Since the problem of spillover in crime and violence implicates both sides of the border, the solution must do so as well. This month, Secretary of Homeland Security Janet Napolitano met with her Mexican counterpart Miguel Ángel Osorio Chong to plan future collaborations on border issues. The slated efforts include better communication and information sharing, joint intelligence gathering, and joint border patrols. This is an important first step. These collaborative efforts could also include enhanced staffing (for example, additional border checkpoints to reduce logjams at crossings) and mutual enforcement strategies. Hopefully U.S. and Mexican officials will emphasize efforts to contain corruption within state agencies on both sides of the border.
Expanding physical security barriers without targeted intelligence can actually enhance the relative profit gained by cartels moving illicit goods. Smartly targeting security efforts can reduce that profit and enhance legitimate economic benefits.
Prioritizing investments in technology, including enhanced trusted traveler (e.g., Secure Electronic Network for Travelers Rapid Inspection) and commercial cargo (e.g., Free and Secure Trade Program) programs, will yield the greatest return. Such initiatives need to be expanded and augmented with a cross-border communications system and mechanisms for non-intrusive detection that balance security, congestion management and ease of flow for people and commerce. These types of efforts will create a resilient yet flexible structure for managing the hyperborder.
Addressing cross-border transnational violence requires a collaborative response involving both sides of the border. Existing avenues of bilateral cooperation that could expand their focus on border issues include the U.S.-Mexico Binational Commission (especially the Working Group on Homeland Security and Border Cooperation), the U.S.-Mexico Military Commission, the Border Governors Conference, the Conference of Border Attorneys General, border state consular officials and civil society nongovernmental organizations.
Investing in smarter border security is prudent.

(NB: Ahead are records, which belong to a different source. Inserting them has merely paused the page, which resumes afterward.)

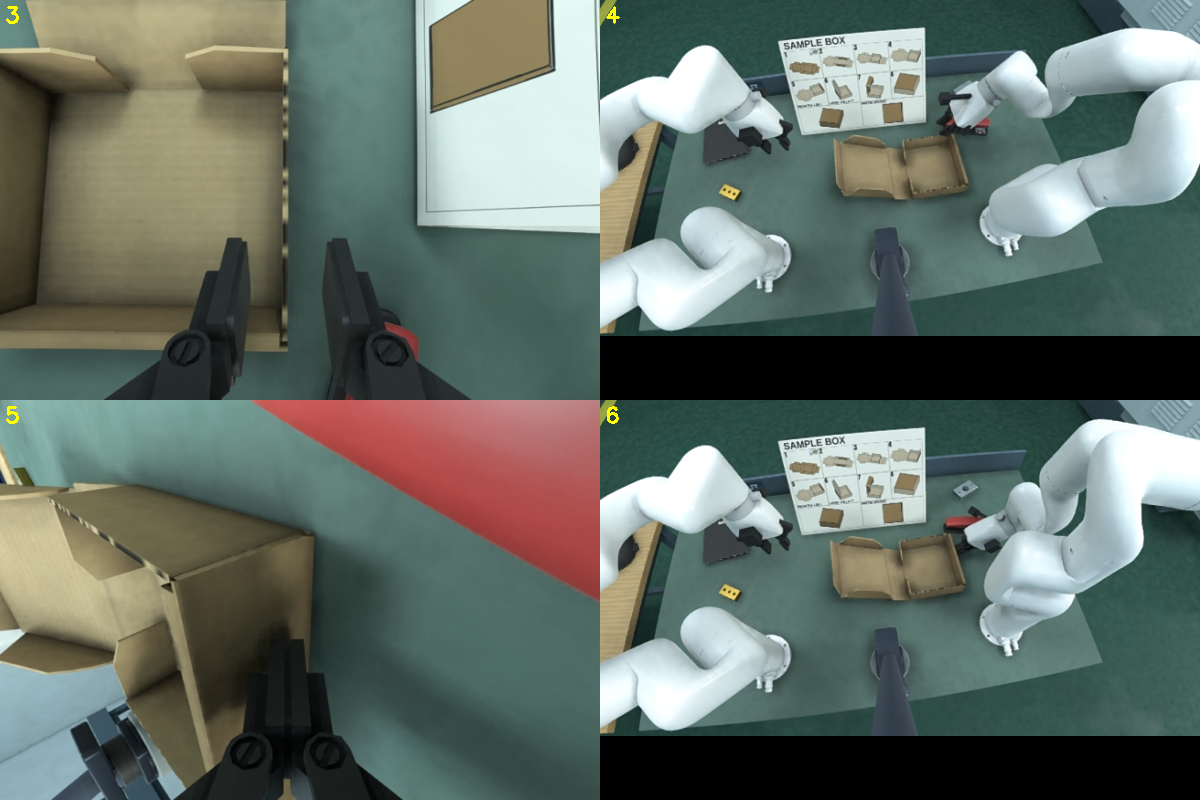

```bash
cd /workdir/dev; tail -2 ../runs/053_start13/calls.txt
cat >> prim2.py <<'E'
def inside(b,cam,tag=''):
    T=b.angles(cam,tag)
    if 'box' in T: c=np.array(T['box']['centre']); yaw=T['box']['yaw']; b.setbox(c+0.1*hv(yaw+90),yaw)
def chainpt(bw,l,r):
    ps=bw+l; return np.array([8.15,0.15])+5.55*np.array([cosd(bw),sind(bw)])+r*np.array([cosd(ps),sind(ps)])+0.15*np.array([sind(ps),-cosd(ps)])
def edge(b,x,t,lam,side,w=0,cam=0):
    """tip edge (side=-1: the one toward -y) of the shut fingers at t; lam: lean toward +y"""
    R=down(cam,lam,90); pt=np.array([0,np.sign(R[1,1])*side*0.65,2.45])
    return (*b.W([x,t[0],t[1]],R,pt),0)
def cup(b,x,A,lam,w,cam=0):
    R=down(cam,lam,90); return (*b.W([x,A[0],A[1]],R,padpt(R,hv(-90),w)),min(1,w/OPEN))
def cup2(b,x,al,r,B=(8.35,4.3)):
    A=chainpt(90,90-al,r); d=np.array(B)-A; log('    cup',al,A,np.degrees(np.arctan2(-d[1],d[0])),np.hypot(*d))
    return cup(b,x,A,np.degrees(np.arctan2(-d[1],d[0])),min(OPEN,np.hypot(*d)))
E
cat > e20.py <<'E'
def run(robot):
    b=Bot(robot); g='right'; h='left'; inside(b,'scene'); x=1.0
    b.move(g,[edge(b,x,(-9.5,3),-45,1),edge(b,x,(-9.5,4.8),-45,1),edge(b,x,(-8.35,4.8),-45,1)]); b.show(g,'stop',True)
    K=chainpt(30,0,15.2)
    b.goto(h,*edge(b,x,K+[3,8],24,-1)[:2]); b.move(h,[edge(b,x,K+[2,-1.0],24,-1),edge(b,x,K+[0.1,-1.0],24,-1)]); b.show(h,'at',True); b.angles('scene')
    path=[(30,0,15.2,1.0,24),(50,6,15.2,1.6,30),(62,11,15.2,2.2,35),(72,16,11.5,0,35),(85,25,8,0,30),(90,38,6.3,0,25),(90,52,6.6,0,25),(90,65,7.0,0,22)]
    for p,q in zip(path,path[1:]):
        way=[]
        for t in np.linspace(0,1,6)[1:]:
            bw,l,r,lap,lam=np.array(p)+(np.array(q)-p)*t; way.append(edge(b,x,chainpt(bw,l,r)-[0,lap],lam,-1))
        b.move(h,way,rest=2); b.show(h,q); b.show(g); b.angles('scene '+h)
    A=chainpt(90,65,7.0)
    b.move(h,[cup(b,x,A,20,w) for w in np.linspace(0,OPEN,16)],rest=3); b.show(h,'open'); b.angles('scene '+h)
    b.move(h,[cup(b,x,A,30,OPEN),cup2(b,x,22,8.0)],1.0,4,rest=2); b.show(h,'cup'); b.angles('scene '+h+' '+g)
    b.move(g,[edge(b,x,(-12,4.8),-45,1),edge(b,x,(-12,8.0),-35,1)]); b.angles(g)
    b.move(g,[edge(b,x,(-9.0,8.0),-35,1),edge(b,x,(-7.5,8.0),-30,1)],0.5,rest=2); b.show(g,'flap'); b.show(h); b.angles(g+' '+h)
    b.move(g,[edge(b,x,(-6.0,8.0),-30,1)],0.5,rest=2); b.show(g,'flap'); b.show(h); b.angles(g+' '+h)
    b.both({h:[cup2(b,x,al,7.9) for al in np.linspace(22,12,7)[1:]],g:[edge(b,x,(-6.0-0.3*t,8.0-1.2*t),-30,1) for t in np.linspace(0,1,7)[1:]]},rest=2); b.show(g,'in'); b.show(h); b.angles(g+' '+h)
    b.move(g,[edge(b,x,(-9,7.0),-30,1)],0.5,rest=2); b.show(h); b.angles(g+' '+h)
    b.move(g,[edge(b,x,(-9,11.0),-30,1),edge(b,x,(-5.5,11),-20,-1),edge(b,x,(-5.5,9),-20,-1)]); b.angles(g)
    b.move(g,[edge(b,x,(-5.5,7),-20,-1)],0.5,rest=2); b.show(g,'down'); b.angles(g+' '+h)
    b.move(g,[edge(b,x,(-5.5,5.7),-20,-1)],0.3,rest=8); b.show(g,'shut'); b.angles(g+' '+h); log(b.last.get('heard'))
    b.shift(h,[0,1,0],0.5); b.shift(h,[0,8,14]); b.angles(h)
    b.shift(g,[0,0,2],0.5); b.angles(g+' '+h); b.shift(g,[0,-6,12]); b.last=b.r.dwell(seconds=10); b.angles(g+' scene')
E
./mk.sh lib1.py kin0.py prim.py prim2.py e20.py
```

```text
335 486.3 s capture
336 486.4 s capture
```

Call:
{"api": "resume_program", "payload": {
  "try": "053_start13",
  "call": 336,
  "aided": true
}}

The solution is not to simply increase funding for security, especially physical barriers and other symbolic containment measures that are ultimately counterproductive and expensive. Instead, the U.S. and Mexican governments should seek efficient measures that stimulate economic growth, enhance security and protect the environment around the border.
Guest author John P. Sullivan is a lieutenant in the Los Angeles County Sheriff’s Department. He is also a senior fellow at the Stephenson Disaster Management Institute at Louisiana State University and a senior fellow at Small Wars Journal — El Centro. His current research focuses on the impact of transnational organized crime on sovereignty in Mexico and other countries.